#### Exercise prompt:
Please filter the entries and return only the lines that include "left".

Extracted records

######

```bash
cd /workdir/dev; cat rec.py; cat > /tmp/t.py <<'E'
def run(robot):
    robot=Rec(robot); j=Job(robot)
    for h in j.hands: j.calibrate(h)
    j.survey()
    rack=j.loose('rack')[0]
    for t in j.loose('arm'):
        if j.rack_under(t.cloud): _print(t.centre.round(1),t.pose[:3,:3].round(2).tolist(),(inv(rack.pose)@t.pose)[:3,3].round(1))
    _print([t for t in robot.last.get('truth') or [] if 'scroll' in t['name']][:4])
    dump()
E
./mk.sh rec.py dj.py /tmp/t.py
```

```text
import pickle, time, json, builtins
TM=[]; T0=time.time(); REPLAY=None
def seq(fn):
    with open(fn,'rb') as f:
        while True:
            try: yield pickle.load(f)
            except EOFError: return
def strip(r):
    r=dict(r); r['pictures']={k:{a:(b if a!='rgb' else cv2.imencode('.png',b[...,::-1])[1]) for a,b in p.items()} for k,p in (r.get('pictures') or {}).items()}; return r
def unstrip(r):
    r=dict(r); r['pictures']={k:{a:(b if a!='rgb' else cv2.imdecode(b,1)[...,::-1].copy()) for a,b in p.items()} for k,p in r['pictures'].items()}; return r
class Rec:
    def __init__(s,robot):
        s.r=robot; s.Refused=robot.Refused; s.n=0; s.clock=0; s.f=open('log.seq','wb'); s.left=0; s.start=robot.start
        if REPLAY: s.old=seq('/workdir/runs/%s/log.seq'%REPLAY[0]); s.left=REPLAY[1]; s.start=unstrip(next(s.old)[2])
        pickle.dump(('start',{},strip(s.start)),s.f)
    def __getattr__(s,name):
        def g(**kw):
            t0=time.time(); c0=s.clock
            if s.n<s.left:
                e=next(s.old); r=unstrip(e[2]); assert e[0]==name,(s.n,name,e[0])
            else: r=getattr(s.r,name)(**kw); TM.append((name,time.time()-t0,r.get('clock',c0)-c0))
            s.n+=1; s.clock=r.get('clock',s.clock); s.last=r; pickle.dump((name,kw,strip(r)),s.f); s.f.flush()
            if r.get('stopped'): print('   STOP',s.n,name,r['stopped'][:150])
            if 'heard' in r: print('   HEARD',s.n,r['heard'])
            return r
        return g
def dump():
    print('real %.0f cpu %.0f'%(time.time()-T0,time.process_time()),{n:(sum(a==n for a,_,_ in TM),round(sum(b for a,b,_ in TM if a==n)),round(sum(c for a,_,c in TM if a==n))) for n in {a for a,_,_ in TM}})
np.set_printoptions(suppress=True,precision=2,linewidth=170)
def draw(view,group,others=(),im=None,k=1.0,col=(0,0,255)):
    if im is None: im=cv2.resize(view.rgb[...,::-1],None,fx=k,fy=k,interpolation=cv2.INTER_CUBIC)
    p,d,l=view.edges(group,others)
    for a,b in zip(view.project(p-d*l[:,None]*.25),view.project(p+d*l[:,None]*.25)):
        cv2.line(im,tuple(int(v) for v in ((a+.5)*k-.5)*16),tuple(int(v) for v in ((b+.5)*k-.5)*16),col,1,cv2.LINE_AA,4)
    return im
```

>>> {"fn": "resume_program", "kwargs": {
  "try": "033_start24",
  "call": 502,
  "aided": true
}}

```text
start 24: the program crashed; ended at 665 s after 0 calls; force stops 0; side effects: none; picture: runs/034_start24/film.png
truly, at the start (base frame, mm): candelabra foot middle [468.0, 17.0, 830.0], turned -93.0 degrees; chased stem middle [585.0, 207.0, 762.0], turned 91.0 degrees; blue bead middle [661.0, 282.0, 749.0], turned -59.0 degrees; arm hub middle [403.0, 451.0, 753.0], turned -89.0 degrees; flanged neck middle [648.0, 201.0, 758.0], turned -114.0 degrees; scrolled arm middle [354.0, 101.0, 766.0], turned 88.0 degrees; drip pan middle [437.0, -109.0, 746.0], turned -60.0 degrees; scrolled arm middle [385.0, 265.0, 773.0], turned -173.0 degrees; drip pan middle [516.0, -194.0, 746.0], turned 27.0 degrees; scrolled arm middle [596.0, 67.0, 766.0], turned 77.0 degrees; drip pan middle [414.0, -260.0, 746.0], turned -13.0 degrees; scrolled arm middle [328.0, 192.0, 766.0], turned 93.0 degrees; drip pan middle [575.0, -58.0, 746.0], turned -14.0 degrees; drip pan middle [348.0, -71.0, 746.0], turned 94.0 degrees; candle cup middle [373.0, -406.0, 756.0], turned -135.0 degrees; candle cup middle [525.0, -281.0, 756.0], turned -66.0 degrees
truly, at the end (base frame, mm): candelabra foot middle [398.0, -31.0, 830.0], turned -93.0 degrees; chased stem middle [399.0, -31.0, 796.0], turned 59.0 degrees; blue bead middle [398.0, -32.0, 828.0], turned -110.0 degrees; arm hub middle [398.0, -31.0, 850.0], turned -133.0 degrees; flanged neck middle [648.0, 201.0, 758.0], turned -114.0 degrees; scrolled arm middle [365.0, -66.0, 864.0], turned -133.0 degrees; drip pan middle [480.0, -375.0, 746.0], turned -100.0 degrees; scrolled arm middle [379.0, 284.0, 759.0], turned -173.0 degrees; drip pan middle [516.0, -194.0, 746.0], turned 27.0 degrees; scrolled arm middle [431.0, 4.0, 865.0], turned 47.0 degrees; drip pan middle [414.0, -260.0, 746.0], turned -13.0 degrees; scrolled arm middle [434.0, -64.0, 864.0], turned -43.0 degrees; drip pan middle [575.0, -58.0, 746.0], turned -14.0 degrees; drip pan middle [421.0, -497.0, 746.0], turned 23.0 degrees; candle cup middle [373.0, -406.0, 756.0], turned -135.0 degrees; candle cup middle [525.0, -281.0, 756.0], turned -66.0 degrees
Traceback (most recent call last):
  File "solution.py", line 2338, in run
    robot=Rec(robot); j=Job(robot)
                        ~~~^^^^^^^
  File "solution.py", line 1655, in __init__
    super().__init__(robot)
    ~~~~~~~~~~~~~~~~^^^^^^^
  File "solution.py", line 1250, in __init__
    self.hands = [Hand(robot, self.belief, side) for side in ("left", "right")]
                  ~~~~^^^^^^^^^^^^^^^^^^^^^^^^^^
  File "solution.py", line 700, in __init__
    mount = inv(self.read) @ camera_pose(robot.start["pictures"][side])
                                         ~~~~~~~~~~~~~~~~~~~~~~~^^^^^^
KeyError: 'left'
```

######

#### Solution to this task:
        s.r=robot; s.Refused=robot.Refused; s.n=0; s.clock=0; s.f=open('log.seq','wb'); s.left=0; s.start=robot.start
        if REPLAY: s.old=seq('/workdir/runs/%s/log.seq'%REPLAY[0]); s.left=REPLAY[1]; s.start=unstrip(next(s.old)[2])
            if s.n<s.left:
    self.hands = [Hand(robot, self.belief, side) for side in ("left", "right")]
KeyError: 'left'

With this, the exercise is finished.